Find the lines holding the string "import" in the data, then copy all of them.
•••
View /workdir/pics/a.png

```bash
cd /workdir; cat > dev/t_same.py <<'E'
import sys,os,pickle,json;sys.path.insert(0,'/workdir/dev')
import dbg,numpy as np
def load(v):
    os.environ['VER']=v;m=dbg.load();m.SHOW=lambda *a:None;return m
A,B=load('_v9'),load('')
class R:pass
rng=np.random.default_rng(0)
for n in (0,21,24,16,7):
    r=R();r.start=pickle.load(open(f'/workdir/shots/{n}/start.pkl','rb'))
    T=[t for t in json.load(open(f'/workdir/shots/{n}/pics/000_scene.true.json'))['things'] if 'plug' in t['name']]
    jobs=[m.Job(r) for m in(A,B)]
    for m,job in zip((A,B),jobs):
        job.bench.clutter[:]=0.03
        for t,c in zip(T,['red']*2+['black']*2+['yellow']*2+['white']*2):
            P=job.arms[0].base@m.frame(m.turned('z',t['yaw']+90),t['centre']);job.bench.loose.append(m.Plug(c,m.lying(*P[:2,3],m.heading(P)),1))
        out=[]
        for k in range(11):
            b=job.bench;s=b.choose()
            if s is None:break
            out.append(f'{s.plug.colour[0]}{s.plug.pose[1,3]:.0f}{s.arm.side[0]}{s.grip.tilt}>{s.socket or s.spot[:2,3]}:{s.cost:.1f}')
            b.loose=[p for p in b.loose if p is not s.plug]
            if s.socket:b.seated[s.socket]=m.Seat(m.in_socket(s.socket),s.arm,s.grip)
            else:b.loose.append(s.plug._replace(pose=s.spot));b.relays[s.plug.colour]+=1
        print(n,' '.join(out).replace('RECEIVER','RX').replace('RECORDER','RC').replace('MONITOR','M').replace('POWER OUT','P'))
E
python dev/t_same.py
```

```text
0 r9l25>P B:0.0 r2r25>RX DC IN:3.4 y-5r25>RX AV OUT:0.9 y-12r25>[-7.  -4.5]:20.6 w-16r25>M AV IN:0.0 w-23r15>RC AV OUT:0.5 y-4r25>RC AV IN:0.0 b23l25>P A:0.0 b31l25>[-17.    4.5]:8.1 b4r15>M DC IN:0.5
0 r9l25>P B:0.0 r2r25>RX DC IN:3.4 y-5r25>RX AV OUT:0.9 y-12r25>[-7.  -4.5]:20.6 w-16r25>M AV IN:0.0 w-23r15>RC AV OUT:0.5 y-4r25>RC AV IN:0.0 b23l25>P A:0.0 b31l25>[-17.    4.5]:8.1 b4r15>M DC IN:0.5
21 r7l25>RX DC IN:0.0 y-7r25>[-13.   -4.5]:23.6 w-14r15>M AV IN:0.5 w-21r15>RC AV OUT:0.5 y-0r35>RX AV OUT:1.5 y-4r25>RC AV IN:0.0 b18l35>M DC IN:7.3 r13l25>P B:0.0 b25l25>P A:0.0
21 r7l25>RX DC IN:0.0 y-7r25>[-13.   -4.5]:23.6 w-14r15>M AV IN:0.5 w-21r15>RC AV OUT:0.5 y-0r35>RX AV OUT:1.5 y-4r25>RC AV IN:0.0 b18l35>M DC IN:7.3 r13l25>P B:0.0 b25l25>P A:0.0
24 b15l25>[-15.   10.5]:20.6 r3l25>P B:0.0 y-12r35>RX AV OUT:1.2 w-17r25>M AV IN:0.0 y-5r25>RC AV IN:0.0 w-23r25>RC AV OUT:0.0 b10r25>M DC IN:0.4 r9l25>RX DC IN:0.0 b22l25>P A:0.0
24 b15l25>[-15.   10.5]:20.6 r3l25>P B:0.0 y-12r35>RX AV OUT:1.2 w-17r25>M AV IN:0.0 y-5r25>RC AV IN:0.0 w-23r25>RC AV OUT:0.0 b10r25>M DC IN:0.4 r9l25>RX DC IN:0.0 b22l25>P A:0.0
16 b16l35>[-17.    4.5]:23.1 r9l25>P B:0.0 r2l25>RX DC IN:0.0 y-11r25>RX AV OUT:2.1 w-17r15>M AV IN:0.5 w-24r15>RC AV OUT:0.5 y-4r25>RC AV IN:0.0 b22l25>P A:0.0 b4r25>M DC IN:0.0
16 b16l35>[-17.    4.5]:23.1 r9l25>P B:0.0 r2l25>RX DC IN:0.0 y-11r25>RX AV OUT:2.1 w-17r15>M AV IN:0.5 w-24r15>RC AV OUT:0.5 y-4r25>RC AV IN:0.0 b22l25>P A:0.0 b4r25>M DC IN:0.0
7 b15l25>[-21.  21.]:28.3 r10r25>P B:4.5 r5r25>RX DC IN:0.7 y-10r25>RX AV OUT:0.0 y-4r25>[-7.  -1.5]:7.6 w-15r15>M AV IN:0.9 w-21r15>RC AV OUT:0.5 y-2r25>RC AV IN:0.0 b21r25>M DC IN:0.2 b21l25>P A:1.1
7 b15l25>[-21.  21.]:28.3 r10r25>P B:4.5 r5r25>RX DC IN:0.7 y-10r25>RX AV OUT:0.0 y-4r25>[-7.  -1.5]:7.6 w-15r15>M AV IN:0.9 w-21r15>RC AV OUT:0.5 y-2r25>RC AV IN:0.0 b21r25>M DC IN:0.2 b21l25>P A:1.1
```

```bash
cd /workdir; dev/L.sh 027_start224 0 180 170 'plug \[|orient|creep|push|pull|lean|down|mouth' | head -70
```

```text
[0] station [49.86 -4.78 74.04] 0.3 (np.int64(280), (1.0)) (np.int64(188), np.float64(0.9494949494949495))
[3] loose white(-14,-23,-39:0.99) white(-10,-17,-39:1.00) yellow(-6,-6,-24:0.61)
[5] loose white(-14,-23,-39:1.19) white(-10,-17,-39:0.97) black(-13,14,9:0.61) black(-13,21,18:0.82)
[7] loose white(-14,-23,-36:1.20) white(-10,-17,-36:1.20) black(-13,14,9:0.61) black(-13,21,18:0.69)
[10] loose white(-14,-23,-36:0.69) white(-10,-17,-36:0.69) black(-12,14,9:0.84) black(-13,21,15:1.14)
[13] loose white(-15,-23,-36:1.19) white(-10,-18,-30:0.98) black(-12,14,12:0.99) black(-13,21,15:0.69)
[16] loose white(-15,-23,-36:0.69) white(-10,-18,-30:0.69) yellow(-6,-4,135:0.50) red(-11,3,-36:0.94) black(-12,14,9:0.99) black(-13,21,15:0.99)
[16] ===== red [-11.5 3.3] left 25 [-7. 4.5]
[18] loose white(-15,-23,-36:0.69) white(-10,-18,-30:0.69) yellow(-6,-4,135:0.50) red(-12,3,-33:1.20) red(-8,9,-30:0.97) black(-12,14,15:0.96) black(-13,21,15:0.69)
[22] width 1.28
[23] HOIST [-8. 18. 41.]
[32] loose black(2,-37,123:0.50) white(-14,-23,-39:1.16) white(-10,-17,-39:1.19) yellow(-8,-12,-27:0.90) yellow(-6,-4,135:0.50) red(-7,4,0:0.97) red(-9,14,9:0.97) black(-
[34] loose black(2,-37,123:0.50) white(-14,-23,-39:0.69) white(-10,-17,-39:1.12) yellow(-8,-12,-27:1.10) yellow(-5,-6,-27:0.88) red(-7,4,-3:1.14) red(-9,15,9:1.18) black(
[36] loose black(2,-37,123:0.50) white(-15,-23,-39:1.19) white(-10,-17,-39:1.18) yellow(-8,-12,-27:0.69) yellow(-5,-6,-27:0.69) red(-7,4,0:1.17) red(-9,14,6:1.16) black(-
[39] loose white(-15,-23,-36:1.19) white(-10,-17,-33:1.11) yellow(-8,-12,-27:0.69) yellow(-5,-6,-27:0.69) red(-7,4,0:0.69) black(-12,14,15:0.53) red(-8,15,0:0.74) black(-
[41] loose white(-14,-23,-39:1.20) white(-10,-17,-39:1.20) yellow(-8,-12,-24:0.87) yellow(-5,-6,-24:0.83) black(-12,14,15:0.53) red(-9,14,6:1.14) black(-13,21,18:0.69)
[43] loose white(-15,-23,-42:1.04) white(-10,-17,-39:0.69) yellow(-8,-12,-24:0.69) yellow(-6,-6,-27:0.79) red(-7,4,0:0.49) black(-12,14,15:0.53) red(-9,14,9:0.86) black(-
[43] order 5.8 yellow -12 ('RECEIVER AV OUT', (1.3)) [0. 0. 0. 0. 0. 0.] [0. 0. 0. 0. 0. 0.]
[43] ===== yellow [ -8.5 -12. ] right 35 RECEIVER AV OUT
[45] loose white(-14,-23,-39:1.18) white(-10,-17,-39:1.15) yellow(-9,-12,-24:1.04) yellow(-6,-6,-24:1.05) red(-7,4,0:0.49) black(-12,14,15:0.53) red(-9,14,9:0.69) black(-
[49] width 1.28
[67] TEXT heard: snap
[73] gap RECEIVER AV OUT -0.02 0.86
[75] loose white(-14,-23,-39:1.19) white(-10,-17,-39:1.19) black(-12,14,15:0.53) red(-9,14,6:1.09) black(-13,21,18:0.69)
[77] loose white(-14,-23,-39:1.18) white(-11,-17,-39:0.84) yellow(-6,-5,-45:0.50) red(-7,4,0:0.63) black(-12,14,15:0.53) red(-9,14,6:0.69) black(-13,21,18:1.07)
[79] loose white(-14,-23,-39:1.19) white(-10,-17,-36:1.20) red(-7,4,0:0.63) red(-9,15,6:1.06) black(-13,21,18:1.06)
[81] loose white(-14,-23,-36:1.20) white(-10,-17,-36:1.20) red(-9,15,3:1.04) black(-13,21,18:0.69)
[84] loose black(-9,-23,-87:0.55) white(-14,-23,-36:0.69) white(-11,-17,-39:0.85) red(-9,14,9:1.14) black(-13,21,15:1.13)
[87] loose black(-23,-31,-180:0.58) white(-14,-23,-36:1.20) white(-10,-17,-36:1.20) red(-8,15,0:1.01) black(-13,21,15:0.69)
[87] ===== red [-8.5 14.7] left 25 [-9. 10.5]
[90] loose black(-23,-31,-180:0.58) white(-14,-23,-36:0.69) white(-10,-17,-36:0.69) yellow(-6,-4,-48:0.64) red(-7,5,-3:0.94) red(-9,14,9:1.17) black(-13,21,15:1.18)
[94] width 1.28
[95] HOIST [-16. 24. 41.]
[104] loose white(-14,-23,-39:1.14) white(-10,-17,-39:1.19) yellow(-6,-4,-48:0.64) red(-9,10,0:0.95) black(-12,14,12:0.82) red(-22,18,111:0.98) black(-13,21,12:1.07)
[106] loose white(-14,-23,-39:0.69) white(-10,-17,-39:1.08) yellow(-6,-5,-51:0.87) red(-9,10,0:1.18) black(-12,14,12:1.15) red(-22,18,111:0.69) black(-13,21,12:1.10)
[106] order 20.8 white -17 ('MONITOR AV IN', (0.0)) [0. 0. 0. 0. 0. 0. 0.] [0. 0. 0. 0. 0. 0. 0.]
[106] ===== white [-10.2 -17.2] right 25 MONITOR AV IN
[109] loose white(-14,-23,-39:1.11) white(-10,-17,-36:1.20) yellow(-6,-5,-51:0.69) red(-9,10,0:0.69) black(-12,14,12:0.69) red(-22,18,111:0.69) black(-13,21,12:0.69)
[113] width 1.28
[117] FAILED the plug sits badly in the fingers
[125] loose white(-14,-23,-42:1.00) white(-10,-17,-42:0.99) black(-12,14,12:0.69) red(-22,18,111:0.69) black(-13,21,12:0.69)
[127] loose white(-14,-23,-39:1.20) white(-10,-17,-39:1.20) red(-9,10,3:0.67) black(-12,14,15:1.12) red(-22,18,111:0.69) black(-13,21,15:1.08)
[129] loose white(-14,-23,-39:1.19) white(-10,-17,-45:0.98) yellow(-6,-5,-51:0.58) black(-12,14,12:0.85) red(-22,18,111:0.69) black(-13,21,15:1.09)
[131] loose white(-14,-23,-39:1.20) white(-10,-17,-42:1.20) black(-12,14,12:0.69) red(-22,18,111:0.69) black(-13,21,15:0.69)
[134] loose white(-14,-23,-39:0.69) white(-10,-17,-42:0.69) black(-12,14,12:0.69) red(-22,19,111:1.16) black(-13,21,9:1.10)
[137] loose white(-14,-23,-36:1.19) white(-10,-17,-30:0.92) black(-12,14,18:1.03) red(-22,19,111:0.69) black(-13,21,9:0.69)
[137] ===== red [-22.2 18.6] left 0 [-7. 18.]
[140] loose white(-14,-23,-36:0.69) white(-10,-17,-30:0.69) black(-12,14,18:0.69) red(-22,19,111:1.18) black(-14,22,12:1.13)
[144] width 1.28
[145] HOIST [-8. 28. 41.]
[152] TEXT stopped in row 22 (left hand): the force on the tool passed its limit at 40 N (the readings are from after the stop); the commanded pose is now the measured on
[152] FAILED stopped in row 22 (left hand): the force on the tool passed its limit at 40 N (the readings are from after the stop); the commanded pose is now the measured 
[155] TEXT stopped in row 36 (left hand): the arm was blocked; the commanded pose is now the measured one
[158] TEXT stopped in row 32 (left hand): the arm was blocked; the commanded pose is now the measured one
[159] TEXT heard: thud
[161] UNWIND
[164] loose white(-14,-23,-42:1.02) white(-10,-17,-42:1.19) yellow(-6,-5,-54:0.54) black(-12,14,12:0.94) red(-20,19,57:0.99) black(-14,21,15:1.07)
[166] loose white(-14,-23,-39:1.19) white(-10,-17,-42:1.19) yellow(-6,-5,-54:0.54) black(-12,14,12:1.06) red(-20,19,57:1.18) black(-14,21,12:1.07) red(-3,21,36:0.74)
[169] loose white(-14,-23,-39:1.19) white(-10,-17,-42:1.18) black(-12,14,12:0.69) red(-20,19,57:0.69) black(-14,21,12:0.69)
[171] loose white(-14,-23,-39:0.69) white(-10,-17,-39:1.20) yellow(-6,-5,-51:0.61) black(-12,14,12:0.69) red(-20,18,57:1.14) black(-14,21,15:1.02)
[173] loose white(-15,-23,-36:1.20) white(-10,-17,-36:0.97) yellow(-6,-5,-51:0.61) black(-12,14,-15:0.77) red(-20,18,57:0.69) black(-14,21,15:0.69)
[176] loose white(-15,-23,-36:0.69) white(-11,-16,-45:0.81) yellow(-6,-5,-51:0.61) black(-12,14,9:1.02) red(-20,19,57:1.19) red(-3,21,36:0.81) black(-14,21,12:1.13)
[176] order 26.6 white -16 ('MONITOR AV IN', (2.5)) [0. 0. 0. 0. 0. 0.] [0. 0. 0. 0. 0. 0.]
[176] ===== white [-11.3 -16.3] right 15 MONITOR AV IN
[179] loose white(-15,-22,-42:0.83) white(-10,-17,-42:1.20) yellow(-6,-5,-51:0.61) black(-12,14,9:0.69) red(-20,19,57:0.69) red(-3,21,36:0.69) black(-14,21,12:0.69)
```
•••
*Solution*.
import sys,os,pickle,json;sys.path.insert(0,'/workdir/dev')
import dbg,numpy as np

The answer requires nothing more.